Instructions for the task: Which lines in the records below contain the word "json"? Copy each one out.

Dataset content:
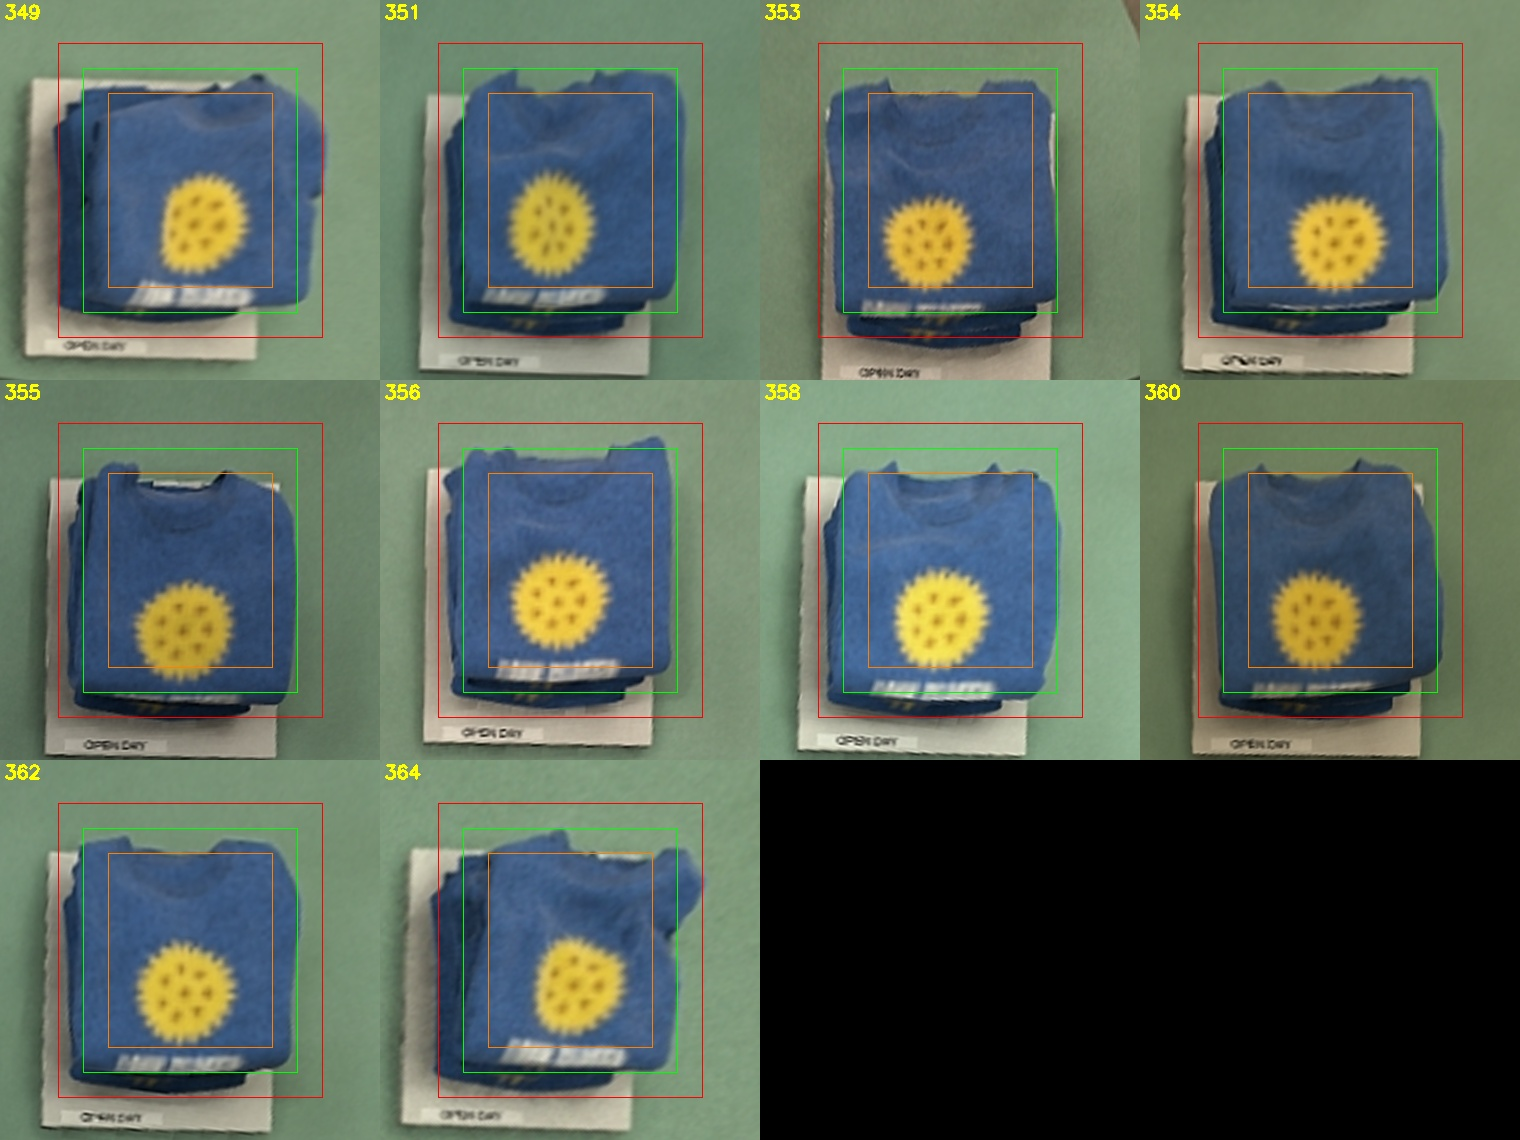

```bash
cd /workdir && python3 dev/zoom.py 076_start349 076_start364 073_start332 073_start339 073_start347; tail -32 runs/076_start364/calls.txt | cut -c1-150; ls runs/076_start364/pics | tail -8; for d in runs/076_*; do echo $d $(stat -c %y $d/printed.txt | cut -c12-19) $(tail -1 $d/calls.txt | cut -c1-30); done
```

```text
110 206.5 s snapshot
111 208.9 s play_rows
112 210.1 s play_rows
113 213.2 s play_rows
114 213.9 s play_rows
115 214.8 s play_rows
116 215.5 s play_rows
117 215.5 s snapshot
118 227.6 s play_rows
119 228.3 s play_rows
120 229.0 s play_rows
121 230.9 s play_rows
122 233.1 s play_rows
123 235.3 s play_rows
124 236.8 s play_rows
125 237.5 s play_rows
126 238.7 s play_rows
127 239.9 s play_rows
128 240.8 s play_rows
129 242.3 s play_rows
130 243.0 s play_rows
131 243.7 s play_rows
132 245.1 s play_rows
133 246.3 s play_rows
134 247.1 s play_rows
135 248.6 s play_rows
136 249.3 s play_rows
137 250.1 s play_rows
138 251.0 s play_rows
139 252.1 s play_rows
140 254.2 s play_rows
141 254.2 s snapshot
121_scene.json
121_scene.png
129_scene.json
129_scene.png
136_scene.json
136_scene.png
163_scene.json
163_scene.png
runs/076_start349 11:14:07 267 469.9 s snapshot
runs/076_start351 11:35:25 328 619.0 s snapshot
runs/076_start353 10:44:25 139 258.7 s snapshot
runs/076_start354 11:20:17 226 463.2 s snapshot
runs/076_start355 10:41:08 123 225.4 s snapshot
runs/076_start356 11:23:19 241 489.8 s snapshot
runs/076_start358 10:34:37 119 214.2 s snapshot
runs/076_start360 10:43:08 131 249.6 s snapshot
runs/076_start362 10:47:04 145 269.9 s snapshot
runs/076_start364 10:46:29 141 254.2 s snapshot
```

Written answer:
121_scene.json
129_scene.json
136_scene.json
163_scene.json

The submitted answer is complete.